Roy was savagely and fantastically angry. He had sent off letters of which he showed me copies. They were in the Housmanish language of scholarly controversy, bitter, rude, and violent — one to the editor asking why he permitted a man “ignorant, unteachable, stupid, and corrupt” to write in his journal, and one to the reviewer himself. The reviewer was a professor at Oxford, and to him Roy had written: “I have before me your witty review. You are either too old to read: or too venal to see honestly. You attribute some chapters to my collaborator and you have the effrontery to impugn the accuracy of that work, and so malign the reputation of a better man than yourself. I wrote those chapters; I am a scholar; that you failed to see the chapters were precise is enough to unfit you for such tasks as reading proofs. If you are not yet steeped in your love of damaging others you will be so abashed that you will not write scurrilities about Royce again. You should state publicly that you were wrong, and that you stand guilty of incompetence, self-righteousness and malice.”

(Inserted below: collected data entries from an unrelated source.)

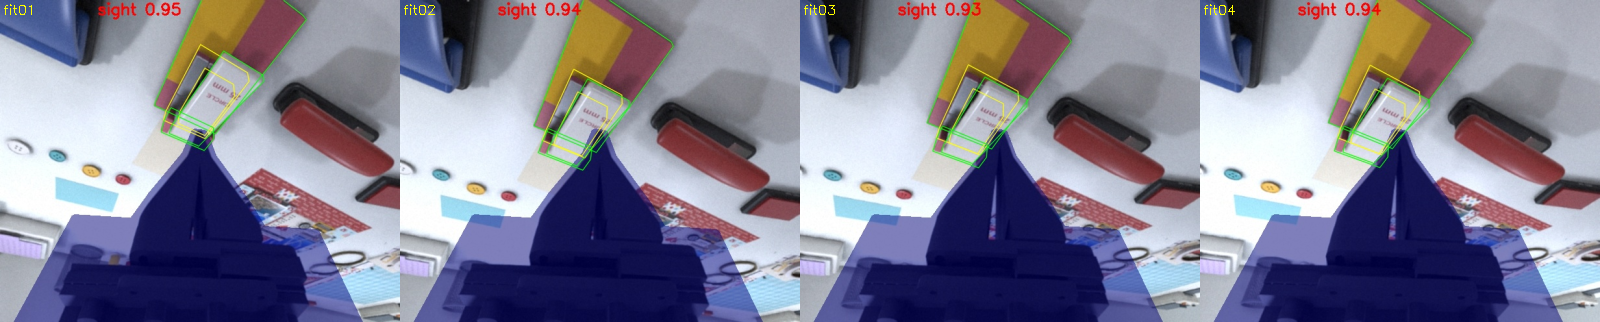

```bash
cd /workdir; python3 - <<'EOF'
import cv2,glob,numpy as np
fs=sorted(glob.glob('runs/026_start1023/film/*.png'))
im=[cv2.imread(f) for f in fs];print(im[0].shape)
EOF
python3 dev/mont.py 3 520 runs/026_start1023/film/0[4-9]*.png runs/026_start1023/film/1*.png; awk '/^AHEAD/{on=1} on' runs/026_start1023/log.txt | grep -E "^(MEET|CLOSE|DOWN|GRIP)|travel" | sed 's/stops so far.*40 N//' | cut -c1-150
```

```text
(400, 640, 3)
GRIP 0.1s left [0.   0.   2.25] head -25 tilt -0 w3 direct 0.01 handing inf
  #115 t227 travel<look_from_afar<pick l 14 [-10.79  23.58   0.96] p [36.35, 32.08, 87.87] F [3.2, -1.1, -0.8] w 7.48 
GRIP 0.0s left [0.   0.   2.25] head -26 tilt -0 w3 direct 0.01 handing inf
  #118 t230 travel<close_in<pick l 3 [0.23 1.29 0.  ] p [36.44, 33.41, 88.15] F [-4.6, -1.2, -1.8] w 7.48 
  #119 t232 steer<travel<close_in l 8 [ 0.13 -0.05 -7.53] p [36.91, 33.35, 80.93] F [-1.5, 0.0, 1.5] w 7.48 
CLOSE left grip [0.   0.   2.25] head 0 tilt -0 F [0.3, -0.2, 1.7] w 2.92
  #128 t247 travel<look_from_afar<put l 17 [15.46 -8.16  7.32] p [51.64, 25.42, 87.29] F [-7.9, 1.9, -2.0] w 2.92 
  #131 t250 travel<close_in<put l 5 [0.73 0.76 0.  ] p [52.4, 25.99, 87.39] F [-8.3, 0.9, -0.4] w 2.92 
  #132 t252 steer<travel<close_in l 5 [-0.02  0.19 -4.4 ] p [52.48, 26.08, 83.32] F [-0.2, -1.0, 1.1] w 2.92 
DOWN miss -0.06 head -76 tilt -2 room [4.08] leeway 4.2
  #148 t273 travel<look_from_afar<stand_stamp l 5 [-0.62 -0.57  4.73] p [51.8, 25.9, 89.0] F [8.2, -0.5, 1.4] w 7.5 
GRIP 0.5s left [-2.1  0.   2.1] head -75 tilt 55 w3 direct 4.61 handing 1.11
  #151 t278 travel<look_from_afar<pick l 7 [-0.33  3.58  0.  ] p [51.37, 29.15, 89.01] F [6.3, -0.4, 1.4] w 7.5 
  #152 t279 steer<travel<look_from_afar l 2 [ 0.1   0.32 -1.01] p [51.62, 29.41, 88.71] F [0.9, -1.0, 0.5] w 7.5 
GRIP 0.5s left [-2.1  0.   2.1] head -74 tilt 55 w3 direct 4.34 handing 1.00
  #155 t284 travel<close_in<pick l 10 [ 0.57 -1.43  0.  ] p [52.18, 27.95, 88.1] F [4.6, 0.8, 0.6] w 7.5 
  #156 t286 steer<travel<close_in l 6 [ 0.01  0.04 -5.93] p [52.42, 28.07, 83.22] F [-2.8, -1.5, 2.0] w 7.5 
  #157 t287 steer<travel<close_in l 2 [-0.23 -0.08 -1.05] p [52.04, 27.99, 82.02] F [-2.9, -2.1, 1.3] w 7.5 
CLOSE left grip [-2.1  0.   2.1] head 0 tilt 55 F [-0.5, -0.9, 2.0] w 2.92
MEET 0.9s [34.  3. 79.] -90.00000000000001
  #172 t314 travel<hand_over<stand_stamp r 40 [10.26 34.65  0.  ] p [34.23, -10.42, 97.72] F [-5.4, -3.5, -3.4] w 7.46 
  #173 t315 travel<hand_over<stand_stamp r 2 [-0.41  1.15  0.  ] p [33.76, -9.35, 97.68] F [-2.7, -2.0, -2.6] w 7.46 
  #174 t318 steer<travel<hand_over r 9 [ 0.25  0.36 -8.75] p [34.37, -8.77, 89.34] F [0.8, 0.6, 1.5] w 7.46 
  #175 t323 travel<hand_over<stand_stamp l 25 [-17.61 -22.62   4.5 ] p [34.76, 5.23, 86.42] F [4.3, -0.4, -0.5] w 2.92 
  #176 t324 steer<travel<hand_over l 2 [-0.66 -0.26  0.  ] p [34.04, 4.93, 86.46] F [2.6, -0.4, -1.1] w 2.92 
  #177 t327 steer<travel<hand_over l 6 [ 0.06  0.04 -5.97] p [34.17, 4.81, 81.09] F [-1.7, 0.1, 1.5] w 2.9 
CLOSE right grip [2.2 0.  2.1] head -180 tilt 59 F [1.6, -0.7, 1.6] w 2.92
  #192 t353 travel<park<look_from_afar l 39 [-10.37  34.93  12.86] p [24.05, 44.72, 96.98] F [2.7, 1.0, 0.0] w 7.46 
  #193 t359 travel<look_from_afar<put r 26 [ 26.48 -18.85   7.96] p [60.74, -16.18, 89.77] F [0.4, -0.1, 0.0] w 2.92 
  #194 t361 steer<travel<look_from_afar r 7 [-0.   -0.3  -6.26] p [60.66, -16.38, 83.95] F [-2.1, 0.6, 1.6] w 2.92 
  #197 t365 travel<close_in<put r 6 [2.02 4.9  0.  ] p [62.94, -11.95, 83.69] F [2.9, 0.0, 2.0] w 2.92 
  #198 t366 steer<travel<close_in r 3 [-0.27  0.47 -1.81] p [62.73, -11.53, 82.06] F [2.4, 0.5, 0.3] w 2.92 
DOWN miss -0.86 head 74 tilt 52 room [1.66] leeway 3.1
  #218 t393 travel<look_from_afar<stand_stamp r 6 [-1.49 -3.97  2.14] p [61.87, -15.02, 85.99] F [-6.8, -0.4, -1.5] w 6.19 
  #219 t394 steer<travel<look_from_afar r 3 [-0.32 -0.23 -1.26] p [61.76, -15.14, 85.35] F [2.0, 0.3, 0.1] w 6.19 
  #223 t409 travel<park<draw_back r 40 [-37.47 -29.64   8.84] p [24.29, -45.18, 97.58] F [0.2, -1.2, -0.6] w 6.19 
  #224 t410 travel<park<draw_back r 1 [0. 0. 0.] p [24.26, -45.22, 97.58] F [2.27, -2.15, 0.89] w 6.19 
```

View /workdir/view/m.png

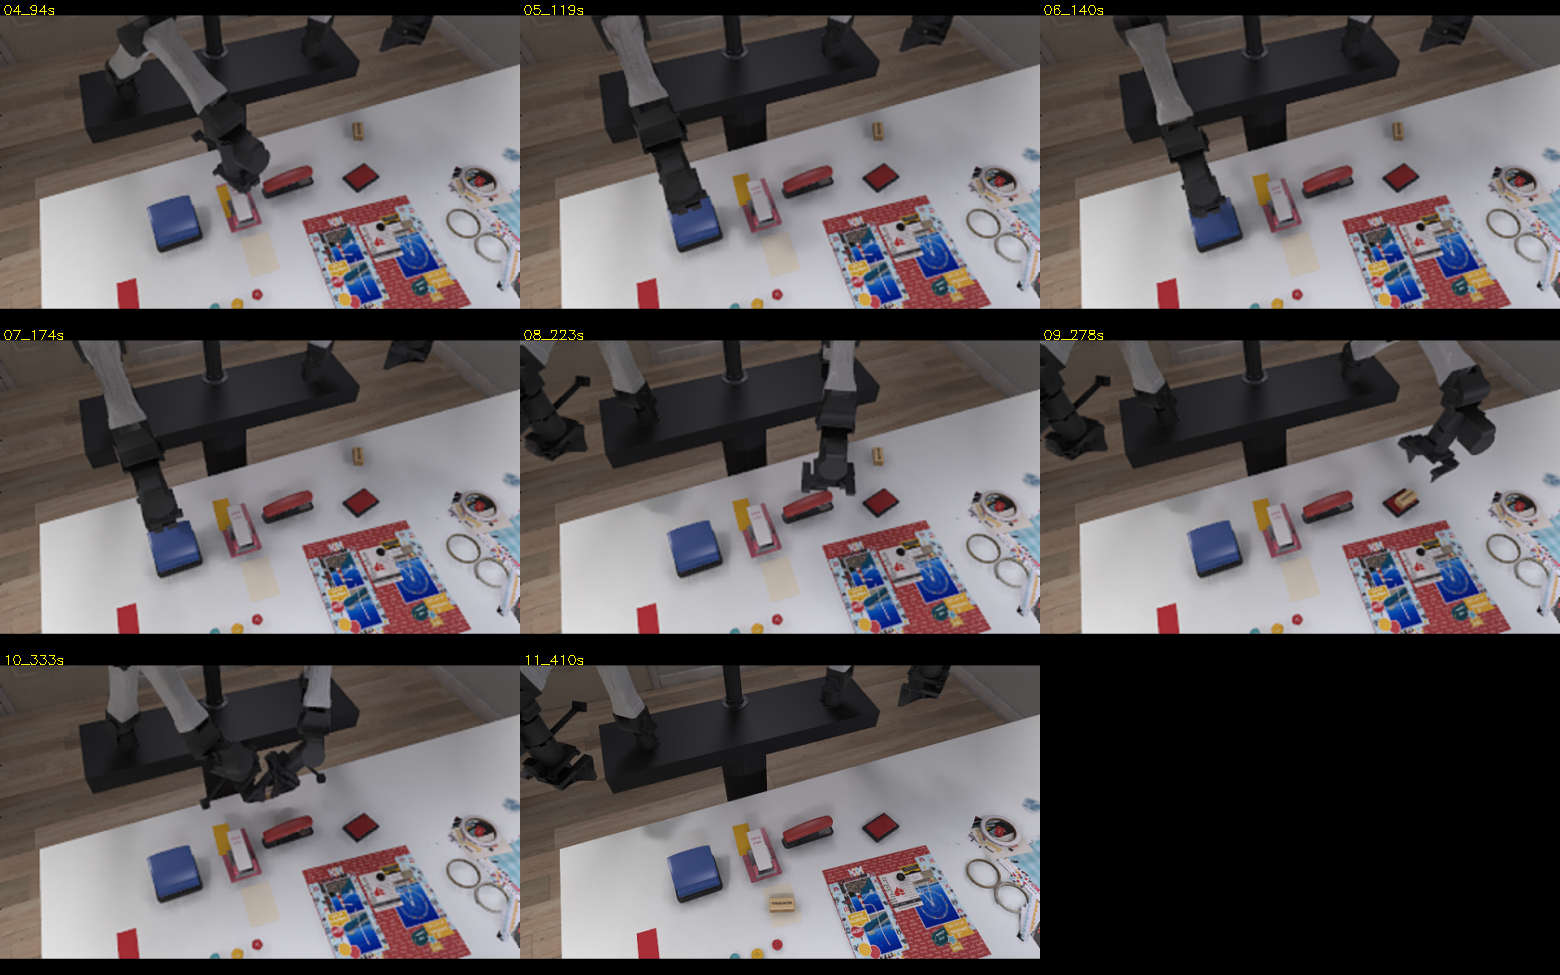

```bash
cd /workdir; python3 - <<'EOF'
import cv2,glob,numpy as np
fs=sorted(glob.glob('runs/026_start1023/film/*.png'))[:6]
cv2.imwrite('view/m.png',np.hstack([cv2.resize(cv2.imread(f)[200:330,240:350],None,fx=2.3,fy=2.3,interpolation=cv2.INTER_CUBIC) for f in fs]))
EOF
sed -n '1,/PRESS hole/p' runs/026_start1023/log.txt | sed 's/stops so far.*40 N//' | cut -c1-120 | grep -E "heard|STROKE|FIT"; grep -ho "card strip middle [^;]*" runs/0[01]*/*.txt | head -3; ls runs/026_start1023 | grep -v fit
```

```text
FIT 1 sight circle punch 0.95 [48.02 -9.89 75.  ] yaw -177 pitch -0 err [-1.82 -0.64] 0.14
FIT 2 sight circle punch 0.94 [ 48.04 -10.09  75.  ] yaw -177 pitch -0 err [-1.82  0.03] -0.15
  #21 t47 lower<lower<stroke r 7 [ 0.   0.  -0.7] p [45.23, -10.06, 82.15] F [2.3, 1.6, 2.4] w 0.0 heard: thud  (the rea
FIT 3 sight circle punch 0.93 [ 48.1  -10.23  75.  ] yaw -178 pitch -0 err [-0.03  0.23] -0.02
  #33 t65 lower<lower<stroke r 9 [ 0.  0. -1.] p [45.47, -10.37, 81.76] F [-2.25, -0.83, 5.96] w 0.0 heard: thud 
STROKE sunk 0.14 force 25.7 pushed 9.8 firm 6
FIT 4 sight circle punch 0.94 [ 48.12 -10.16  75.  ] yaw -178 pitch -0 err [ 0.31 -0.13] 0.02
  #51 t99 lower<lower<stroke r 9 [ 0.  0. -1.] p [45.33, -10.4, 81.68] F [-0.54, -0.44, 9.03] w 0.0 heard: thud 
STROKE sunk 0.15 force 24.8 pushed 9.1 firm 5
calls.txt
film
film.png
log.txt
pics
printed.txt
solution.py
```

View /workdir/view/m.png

Roy was maddened that they should still decry Royce. With the desperate clarity which visited him in his worst hours, he saw them gloating comfortably, solidly, stuffed with their own rectitude, feeling a warm comfortable self-important satisfaction that Royce had never come off, could not even come off after his death: he saw them saying in public what a pity it was that Royce was not more gifted, how they wanted so earnestly to praise him, how only duty and conscience obliged them so reluctantly to tell the truth. He saw the gloating on solid good-natured faces.

As we walked through the court to his dinner party, he broke out in a clear, passionate tone: “All men are swine.”

He added, but still without acceptance, charity, or rest: “The only wonder is, the decent things they manage to do now and then. They show a dash of something better, once or twice in their lives. I don’t know how they do it — when I see what we are really like.”

30: Waiting at Night

The desks in Roy’s sitting-room had been pushed round the wall, where one noticed afresh their strange shapes and colours. In the middle, the table had been laid for eight — laid with five glasses at each place and a tremendous bowl of orchids in the middle. It was not often Roy indulged in the apolaustic; he used to chuckle even at the subdued, comfortable, opulent display of Arthur Brown’s claret parties; extravagant meals were not in Roy’s style, they contained for him something irresistibly comic, a hint of Trimalchio. But that night he was for once giving one himself. Decanters of burgundy and claret stood chambering in a corner of the room; the cork of a champagne bottle protruded from a bucket; on a small table were spread out plates of fruit, marrons glacés, petits fours, cold savouries for aperitifs and after-tastes.